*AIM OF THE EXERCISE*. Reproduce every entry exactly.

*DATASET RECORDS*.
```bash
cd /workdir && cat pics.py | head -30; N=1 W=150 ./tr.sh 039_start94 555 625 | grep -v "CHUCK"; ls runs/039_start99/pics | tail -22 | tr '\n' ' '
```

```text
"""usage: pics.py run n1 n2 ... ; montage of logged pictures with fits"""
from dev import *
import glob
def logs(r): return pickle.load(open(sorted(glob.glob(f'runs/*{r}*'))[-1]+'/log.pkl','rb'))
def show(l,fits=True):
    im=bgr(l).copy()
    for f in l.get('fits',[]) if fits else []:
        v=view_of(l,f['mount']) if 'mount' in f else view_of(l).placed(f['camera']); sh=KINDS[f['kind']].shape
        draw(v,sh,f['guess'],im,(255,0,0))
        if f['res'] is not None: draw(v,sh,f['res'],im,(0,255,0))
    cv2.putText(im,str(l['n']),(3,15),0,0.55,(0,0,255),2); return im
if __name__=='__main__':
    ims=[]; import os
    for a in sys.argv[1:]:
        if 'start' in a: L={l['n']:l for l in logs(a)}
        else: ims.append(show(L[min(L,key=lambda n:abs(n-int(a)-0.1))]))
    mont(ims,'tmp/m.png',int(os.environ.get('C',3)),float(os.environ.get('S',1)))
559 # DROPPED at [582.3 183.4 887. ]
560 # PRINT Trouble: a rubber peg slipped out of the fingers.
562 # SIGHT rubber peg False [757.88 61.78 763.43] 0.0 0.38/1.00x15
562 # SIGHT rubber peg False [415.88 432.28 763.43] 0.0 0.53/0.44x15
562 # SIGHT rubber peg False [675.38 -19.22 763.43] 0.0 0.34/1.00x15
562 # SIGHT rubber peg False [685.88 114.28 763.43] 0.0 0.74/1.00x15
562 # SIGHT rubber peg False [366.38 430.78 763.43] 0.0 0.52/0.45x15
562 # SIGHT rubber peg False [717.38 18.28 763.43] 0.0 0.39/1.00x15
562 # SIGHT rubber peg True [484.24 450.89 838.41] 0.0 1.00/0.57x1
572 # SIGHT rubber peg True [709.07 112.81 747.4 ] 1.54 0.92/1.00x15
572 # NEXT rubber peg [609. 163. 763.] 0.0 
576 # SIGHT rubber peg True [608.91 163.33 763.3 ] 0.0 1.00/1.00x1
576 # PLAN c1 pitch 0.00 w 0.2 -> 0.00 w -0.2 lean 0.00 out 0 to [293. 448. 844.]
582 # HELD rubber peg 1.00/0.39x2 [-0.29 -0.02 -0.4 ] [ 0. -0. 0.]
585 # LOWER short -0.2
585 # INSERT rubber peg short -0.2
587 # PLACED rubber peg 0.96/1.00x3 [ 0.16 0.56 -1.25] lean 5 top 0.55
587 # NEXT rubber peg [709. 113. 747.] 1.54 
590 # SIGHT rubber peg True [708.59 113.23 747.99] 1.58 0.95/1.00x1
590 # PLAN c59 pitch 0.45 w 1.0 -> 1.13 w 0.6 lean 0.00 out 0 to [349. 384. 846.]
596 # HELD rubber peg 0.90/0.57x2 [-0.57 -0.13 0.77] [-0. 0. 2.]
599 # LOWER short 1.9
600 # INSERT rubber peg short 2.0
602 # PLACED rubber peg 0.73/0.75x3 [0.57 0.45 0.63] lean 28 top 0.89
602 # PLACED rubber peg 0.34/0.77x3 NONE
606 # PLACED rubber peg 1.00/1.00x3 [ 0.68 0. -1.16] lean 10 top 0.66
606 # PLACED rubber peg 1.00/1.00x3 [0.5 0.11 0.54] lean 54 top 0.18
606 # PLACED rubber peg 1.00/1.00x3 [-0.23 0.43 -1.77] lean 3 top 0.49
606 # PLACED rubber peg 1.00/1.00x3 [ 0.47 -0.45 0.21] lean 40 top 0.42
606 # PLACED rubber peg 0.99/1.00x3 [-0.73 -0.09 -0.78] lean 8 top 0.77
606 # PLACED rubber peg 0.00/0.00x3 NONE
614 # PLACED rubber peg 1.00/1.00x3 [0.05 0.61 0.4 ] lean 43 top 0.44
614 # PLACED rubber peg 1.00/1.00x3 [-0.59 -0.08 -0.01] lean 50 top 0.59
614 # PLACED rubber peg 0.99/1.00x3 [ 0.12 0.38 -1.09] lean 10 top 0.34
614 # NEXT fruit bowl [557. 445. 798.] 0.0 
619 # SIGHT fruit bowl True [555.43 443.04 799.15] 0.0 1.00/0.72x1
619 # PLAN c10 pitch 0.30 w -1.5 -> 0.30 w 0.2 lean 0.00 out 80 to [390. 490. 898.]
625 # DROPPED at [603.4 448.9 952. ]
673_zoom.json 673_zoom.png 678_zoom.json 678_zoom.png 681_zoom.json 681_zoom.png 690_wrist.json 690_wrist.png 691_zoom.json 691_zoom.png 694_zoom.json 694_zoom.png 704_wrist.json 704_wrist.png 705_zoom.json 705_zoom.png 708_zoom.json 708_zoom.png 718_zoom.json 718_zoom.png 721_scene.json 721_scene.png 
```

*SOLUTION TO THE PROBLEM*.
```bash
cd /workdir && cat pics.py | head -30; N=1 W=150 ./tr.sh 039_start94 555 625 | grep -v "CHUCK"; ls runs/039_start99/pics | tail -22 | tr '\n' ' '
```

```text
"""usage: pics.py run n1 n2 ... ; montage of logged pictures with fits"""
from dev import *
import glob
def logs(r): return pickle.load(open(sorted(glob.glob(f'runs/*{r}*'))[-1]+'/log.pkl','rb'))
def show(l,fits=True):
    im=bgr(l).copy()
    for f in l.get('fits',[]) if fits else []:
        v=view_of(l,f['mount']) if 'mount' in f else view_of(l).placed(f['camera']); sh=KINDS[f['kind']].shape
        draw(v,sh,f['guess'],im,(255,0,0))
        if f['res'] is not None: draw(v,sh,f['res'],im,(0,255,0))
    cv2.putText(im,str(l['n']),(3,15),0,0.55,(0,0,255),2); return im
if __name__=='__main__':
    ims=[]; import os
    for a in sys.argv[1:]:
        if 'start' in a: L={l['n']:l for l in logs(a)}
        else: ims.append(show(L[min(L,key=lambda n:abs(n-int(a)-0.1))]))
    mont(ims,'tmp/m.png',int(os.environ.get('C',3)),float(os.environ.get('S',1)))
559 # DROPPED at [582.3 183.4 887. ]
560 # PRINT Trouble: a rubber peg slipped out of the fingers.
562 # SIGHT rubber peg False [757.88 61.78 763.43] 0.0 0.38/1.00x15
562 # SIGHT rubber peg False [415.88 432.28 763.43] 0.0 0.53/0.44x15
562 # SIGHT rubber peg False [675.38 -19.22 763.43] 0.0 0.34/1.00x15
562 # SIGHT rubber peg False [685.88 114.28 763.43] 0.0 0.74/1.00x15
562 # SIGHT rubber peg False [366.38 430.78 763.43] 0.0 0.52/0.45x15
562 # SIGHT rubber peg False [717.38 18.28 763.43] 0.0 0.39/1.00x15
562 # SIGHT rubber peg True [484.24 450.89 838.41] 0.0 1.00/0.57x1
572 # SIGHT rubber peg True [709.07 112.81 747.4 ] 1.54 0.92/1.00x15
572 # NEXT rubber peg [609. 163. 763.] 0.0 
576 # SIGHT rubber peg True [608.91 163.33 763.3 ] 0.0 1.00/1.00x1
576 # PLAN c1 pitch 0.00 w 0.2 -> 0.00 w -0.2 lean 0.00 out 0 to [293. 448. 844.]
582 # HELD rubber peg 1.00/0.39x2 [-0.29 -0.02 -0.4 ] [ 0. -0. 0.]
585 # LOWER short -0.2
585 # INSERT rubber peg short -0.2
587 # PLACED rubber peg 0.96/1.00x3 [ 0.16 0.56 -1.25] lean 5 top 0.55
587 # NEXT rubber peg [709. 113. 747.] 1.54 
590 # SIGHT rubber peg True [708.59 113.23 747.99] 1.58 0.95/1.00x1
590 # PLAN c59 pitch 0.45 w 1.0 -> 1.13 w 0.6 lean 0.00 out 0 to [349. 384. 846.]
596 # HELD rubber peg 0.90/0.57x2 [-0.57 -0.13 0.77] [-0. 0. 2.]
599 # LOWER short 1.9
600 # INSERT rubber peg short 2.0
602 # PLACED rubber peg 0.73/0.75x3 [0.57 0.45 0.63] lean 28 top 0.89
602 # PLACED rubber peg 0.34/0.77x3 NONE
606 # PLACED rubber peg 1.00/1.00x3 [ 0.68 0. -1.16] lean 10 top 0.66
606 # PLACED rubber peg 1.00/1.00x3 [0.5 0.11 0.54] lean 54 top 0.18
606 # PLACED rubber peg 1.00/1.00x3 [-0.23 0.43 -1.77] lean 3 top 0.49
606 # PLACED rubber peg 1.00/1.00x3 [ 0.47 -0.45 0.21] lean 40 top 0.42
606 # PLACED rubber peg 0.99/1.00x3 [-0.73 -0.09 -0.78] lean 8 top 0.77
606 # PLACED rubber peg 0.00/0.00x3 NONE
614 # PLACED rubber peg 1.00/1.00x3 [0.05 0.61 0.4 ] lean 43 top 0.44
614 # PLACED rubber peg 1.00/1.00x3 [-0.59 -0.08 -0.01] lean 50 top 0.59
614 # PLACED rubber peg 0.99/1.00x3 [ 0.12 0.38 -1.09] lean 10 top 0.34
614 # NEXT fruit bowl [557. 445. 798.] 0.0 
619 # SIGHT fruit bowl True [555.43 443.04 799.15] 0.0 1.00/0.72x1
619 # PLAN c10 pitch 0.30 w -1.5 -> 0.30 w 0.2 lean 0.00 out 80 to [390. 490. 898.]
625 # DROPPED at [603.4 448.9 952. ]
673_zoom.json 673_zoom.png 678_zoom.json 678_zoom.png 681_zoom.json 681_zoom.png 690_wrist.json 690_wrist.png 691_zoom.json 691_zoom.png 694_zoom.json 694_zoom.png 704_wrist.json 704_wrist.png 705_zoom.json 705_zoom.png 708_zoom.json 708_zoom.png 718_zoom.json 718_zoom.png 721_scene.json 721_scene.png 
```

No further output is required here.